Ratish Gupta, Daly College Business School

Shruti Maheshwari, Daly College Business School

Abstract

Globalisation is an integrated process of making countries come closer in order to share new information and new methods of advancing in the field of technology, research and development, economic and political aspects and many more. Multinational Corporations make it possible to effectively share new information and ideas worldwide. "Multinational Corporation (MNC) is an international corporation that derives at least a quarter of its revenues outside its home country" (Chen, 2020). In other words, MNCs are enterprises that conduct business in two or more countries with the aim of development and generating more revenue.

Keywords

Multinational, Globalization, FDI, Trade.

Introduction

Highlighting the beneficial impact of globalisation in the host countries, MNCs contribute greatly in offering groundwork for advancement of R&D. MNCs help the less developed countries or developing countries to benefit from them by sharing new progressive ways of conducting business. MNCs overall contribute and spread around 10 to 40 percent of the research and development of the country where the company has its base (Heidenreich, 2012). For example, In 2008 the spenders of R&D of top 80 United States Corporate spent around US$ 80 billion R&D outside their home country (Jaruzelski & Dehoff, 2008). R&D furthermore benefits the host country as it grabs the attention of foreign based companies to invest in the host country. MNCs are the only primary source for Foreign Direct Investment (FDI). It has promoted innovation in fields of biotechnology, electronic tools, automobile and information technology (Wolfmayr, et al., 2013). Due to availability of funds, the host country evolves in terms of innovation and grows out of the home country. Foreign investment in the country has manifold effect on the host country. The investment leads to massive employment generation and creation of opportunities. New products come into the market, increasing the diversity. Furthermore foreign inflow of investment, can lead to a drastic increase in revenue of a country in form of taxes paid by these companies. Lastly a foreign injection leads to speculative gains in the stock market making investors. This has also boosted the foreign competition and globalisation. Some MNCs like Infosys, Mahindra, Tata motors, Ranbaxy have emerged in India as a result of innovation. Another benefit is economies of scale. Multinational corporations lay a lot of emphasis on minimising costs and increasing profits. They try to utilise their fixed factors to the optimum level, decreasing cost per unit, as production goes up (Pettinger, 2019).
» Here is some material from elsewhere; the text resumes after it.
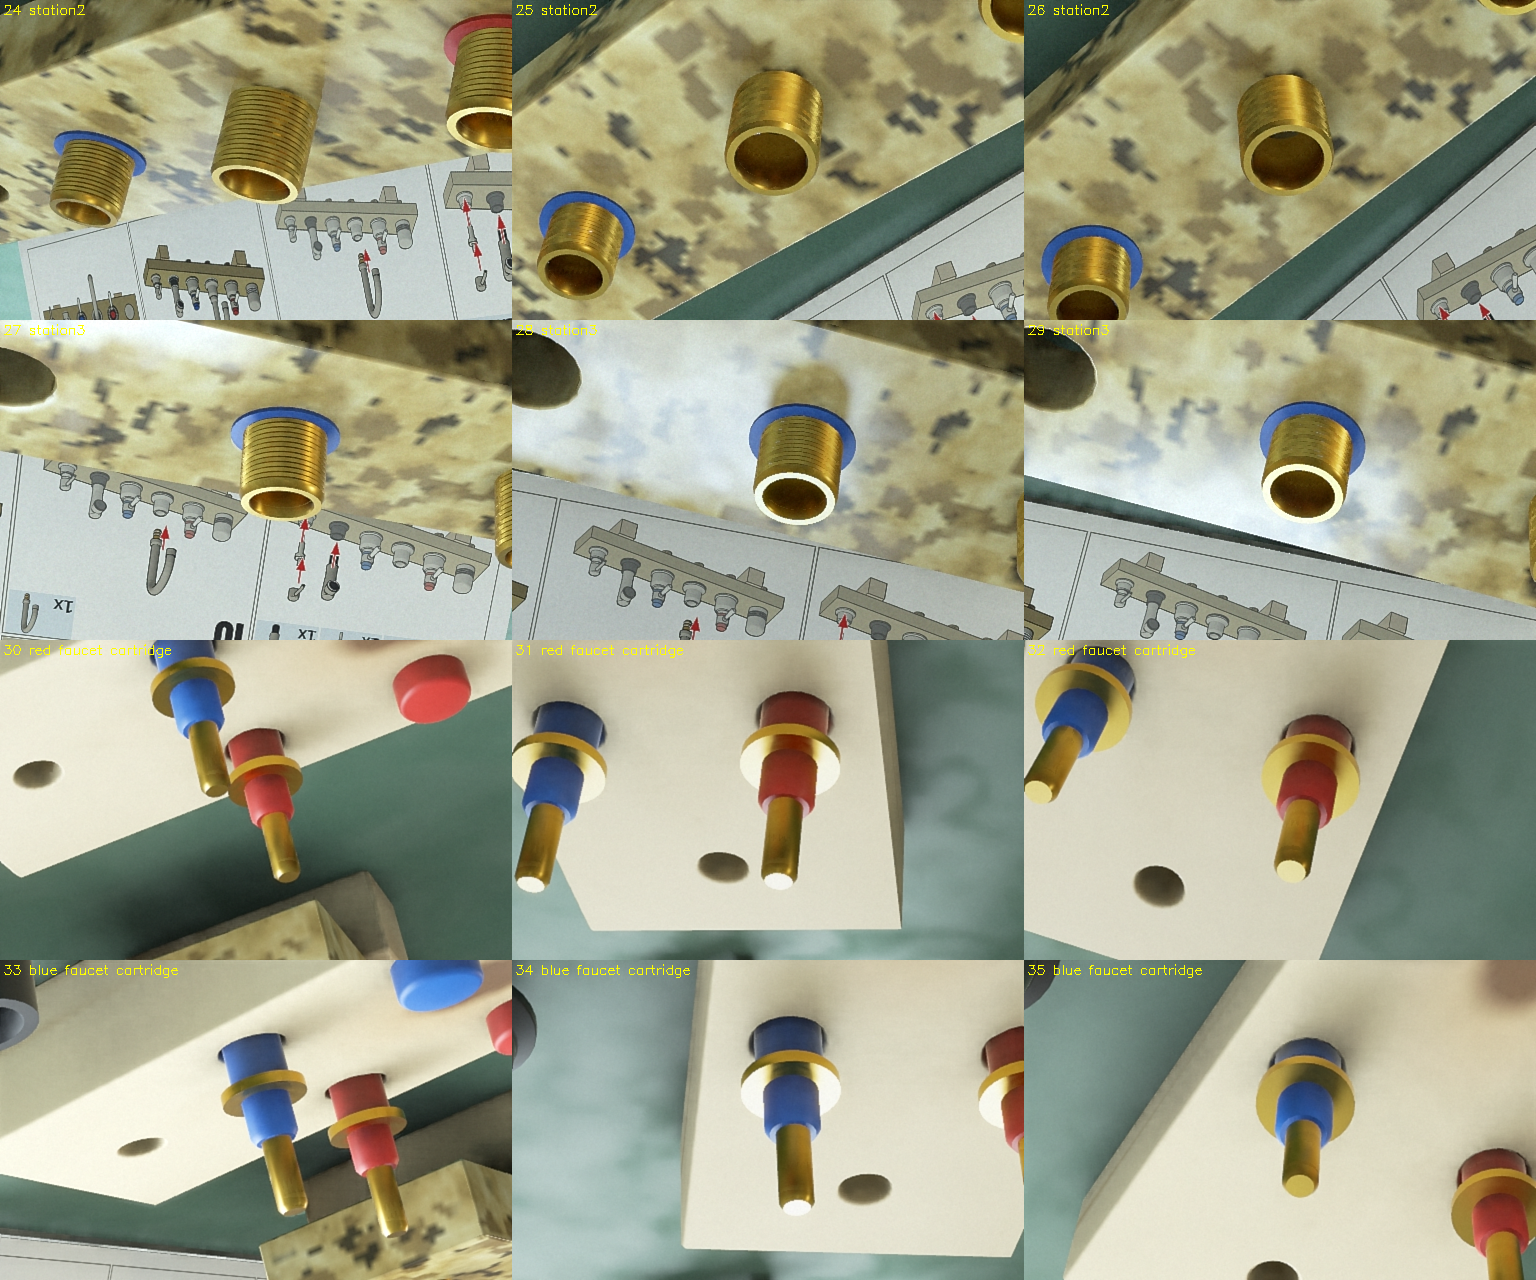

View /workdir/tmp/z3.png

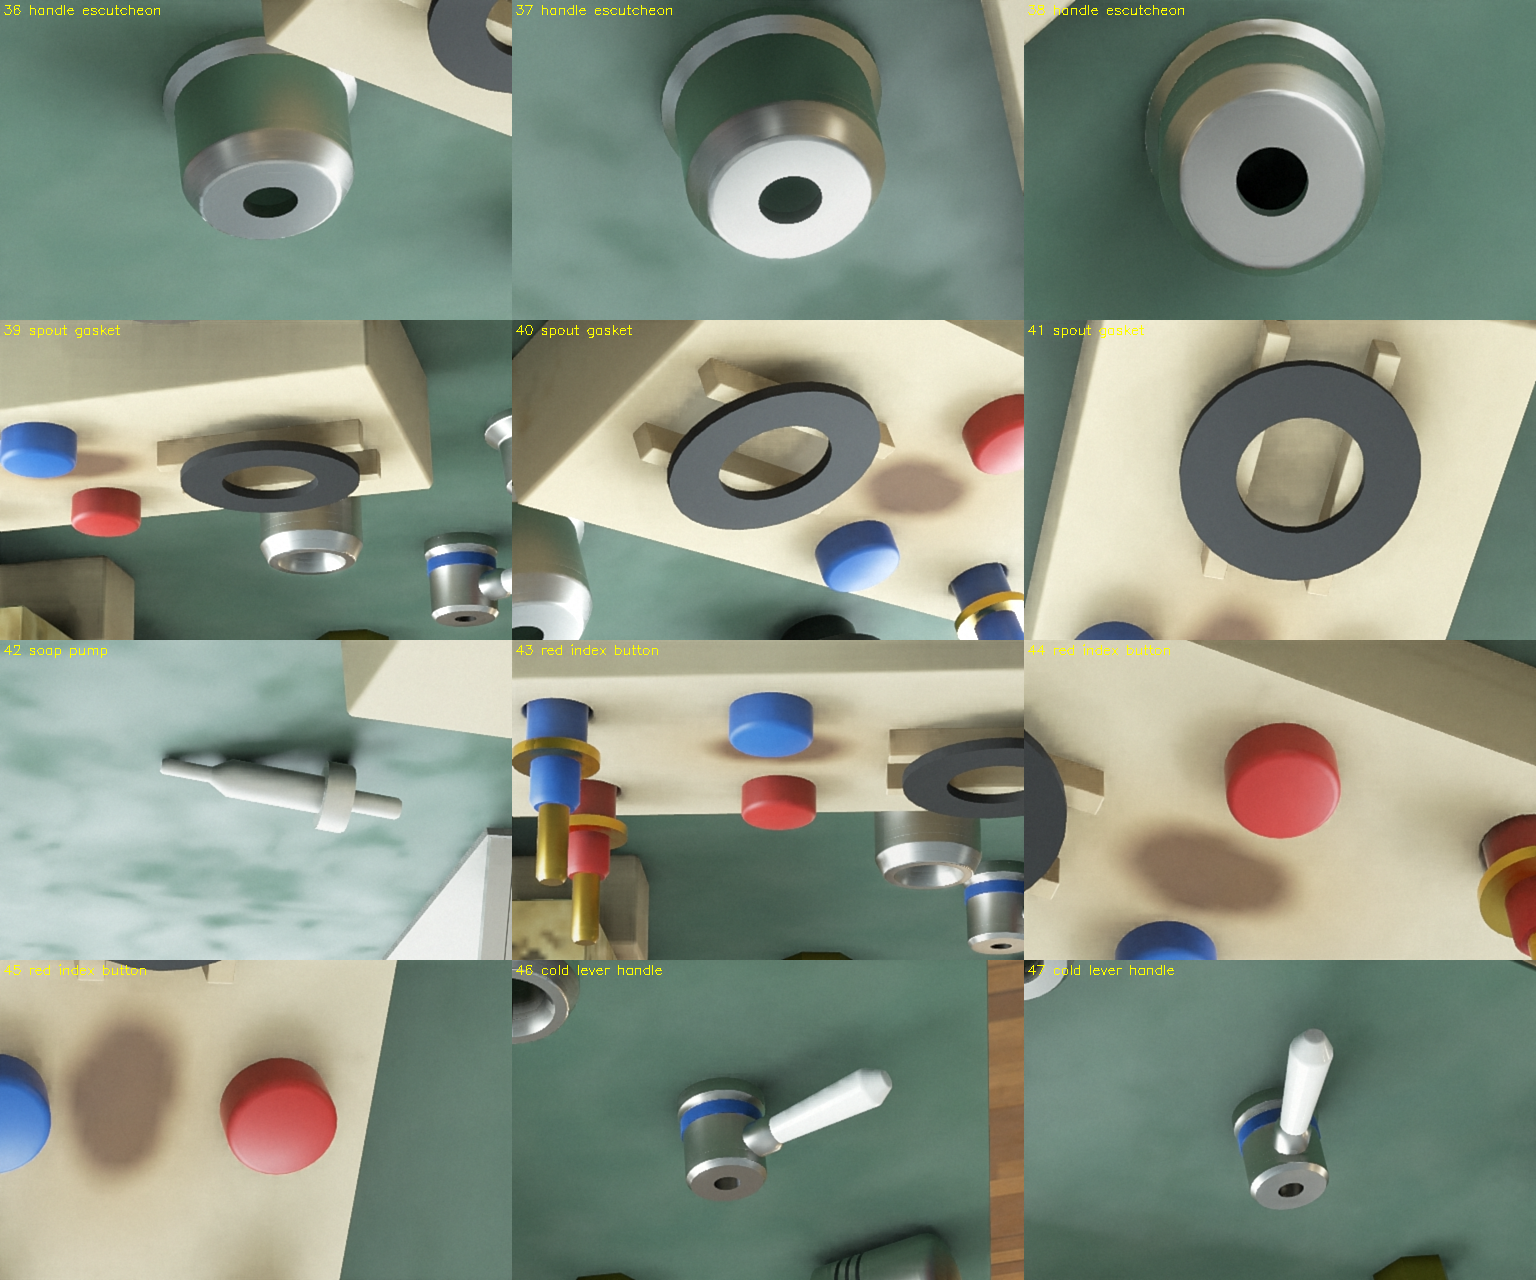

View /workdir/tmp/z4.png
Moreover, considering the negative impacts, the organisations expand into different countries for their own good and benefit on the consumers cost. Most of the companies widen up in order to generate more and more revenue. Having the power to rule the market, they are very influential and successful in building a monopoly. For example, by producing oil, Shell generated about £14 billion (Pettinger, 2019). This allows them to generate abnormal profit giving a cut throat competition to the local companies. Walmart generates revenue around $ 500 billion per annum. It accounts for 10% of the total Chinese exports to the US (Vittana, 2019). The income generated goes back to the home country i.e outflow of income through debt services, loyalty and many more. Another impact is the exploitation of workers. For example, Google’s share is about 63% of search engine traffic as compare of Bing which owns 23% share (Vittana, 2019). The set up of MNCs in the host country allows them to use natural resources and cheap labourers. As MNCs pay higher to the employees and the labourers, the employee are willing to work in a MNC over local companies. Around 88% of the employees chose to work in MNC when asked about working in MNC or a local home based organisation. Therefore, MNCs create a shortage of labourers and employees in the home companies. Also, it leads to a very high increase in environmental degradation. Establishing plants with fully equipped machinery for production of goods and services on a huge scale leads to pollution. It has led to the outflow of noxious substances into rivers, hazardous wastes and disposal waste enormously causing air and water pollution (Ferdausy & Rahman, 2018).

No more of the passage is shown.